Virginia Bell, désignée pour diriger l’enquête, fait face aux critiques des dirigeants juifs

« Premier ministre, je vous en appelle, c’est le moment de faire ce qu’il faut et de convoquer une commission royale du Commonwealth avec la nomination du bon commissaire dont la direction fournira les réponses et les solutions dont notre pays a un besoin si urgent. »

Parmi les autres noms évoqués comme commissaires royaux potentiels figurent l’ancien patron de l’ASIO, Dennis Richardson, déjà sélectionné pour diriger l’examen rapide des échecs des services de renseignement, et le juge de la Cour fédérale Michael Lee, bien connu pour avoir présidé le procès en diffamation intenté contre Channel 10 par Bruce Lehrmann.

Bell, nommé Compagnon de l’Ordre d’Australie en 2012, a mené une longue et respectée carrière dans le droit. L’homme de 74 ans a débuté sa carrière au Redfern Legal Center dans les années 1970, est devenu défenseur public et a été nommé juge à la Cour suprême et à la Cour d’appel de Nouvelle-Galles du Sud en mars 1999.

En 2009, elle est devenue la quatrième femme à siéger à la Haute Cour lorsqu’elle a été nommée par le gouvernement Rudd. Elle a pris sa retraite après 12 ans.

Elle a également travaillé au sein d’une commission royale, agissant en tant qu’un des avocats assistant la Commission royale Wood sur la corruption policière de Nouvelle-Galles du Sud entre 1994 et 1997.

En août 2022, le parti travailliste a chargé Bell de mener une enquête sur l’auto-nomination scandaleuse de l’ancien premier ministre Scott Morrison à plusieurs ministères.

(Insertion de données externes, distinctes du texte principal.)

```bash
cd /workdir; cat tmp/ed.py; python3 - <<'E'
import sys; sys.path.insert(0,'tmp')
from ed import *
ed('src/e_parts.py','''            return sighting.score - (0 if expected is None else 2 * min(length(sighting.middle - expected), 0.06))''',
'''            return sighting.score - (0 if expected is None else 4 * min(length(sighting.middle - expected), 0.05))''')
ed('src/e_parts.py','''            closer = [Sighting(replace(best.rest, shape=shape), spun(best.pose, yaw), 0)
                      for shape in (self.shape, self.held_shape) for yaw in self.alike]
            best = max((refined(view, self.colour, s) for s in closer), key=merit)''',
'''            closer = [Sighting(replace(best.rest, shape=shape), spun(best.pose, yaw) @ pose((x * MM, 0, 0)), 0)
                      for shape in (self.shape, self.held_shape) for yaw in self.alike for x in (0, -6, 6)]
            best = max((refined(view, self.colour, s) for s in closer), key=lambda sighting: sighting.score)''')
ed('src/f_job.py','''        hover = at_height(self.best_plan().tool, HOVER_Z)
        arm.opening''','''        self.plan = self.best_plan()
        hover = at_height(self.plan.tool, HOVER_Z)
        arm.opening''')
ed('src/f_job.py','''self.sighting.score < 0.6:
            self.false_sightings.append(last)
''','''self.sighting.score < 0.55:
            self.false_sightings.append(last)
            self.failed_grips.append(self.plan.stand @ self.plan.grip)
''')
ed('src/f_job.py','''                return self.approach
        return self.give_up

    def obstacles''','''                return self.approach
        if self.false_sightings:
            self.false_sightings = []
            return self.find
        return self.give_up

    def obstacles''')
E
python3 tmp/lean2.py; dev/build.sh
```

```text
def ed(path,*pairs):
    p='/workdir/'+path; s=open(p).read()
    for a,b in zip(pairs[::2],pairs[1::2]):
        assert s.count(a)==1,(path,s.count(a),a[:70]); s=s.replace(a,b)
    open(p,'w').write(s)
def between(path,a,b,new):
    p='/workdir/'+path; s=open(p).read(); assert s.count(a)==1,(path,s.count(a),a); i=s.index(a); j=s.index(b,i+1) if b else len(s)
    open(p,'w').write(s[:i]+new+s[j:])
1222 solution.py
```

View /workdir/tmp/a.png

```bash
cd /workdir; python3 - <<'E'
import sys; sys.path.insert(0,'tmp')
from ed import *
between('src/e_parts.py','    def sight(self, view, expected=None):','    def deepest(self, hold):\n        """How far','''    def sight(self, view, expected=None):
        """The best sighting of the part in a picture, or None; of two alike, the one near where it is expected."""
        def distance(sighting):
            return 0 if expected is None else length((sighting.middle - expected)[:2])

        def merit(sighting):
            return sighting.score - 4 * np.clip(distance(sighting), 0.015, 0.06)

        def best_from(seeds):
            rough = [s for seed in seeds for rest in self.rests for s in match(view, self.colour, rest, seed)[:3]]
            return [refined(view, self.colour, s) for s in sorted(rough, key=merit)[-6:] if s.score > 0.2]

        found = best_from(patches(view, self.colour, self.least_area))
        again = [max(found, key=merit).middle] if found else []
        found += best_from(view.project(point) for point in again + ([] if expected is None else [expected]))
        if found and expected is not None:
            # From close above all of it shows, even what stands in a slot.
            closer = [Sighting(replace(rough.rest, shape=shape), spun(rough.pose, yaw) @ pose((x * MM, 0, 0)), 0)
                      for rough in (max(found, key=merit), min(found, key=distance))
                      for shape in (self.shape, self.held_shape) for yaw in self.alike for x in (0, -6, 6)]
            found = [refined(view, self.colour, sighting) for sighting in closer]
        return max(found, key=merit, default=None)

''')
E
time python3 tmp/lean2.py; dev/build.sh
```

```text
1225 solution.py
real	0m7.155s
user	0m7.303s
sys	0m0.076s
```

Les critiques de Bell au sein de la communauté juive la considèrent comme trop proche du parti travailliste, et bien qu’ils conviennent qu’elle est une figure distinguée, ils remettent en question sa position sur les sujets complexes que la commission doit explorer. Bell a refusé de commenter lorsqu’on l’a interrogé sur cet argument contre sa nomination.

Au début des années 1990, Bell a brièvement animé l’émission ABC. Live de fin de soirée.

Dans un profil publié par ce titre au moment de sa nomination à la Haute Cour, le professeur George Williams a affirmé qu’elle était « l’une des avocates pénalistes les plus expérimentées et les plus appréciées » et a déclaré que son intérêt pour la justice sociale était approprié étant donné qu’elle remplaçait le juge Michael Kirby, connu pour son intérêt pour les droits de l’homme.

Un profil de Bell de l’Université de Wollongong a déclaré qu’elle représentait les dizaines de personnes arrêtées lors du premier Mardi Gras gay et lesbien de Sydney en 1978 et qu’elle avait préparé une vidéo pour la marche de l’année suivante expliquant aux gens comment éviter d’être arrêtés.

David Weisbrot, alors président de la Commission australienne de réforme du droit, a déclaré au moment de sa nomination à la Haute Cour qu’il pensait que Bell serait un juge « très progressiste ».

Cet en-tête rapportait jeudi que le parti travailliste pourrait intégrer le projet d’examen Richardson aux échecs du renseignement au sein de la commission royale, et qu’il pourrait fusionner avec la commission royale de Nouvelle-Galles du Sud.

Le bureau du Premier ministre a été contacté pour commentaires.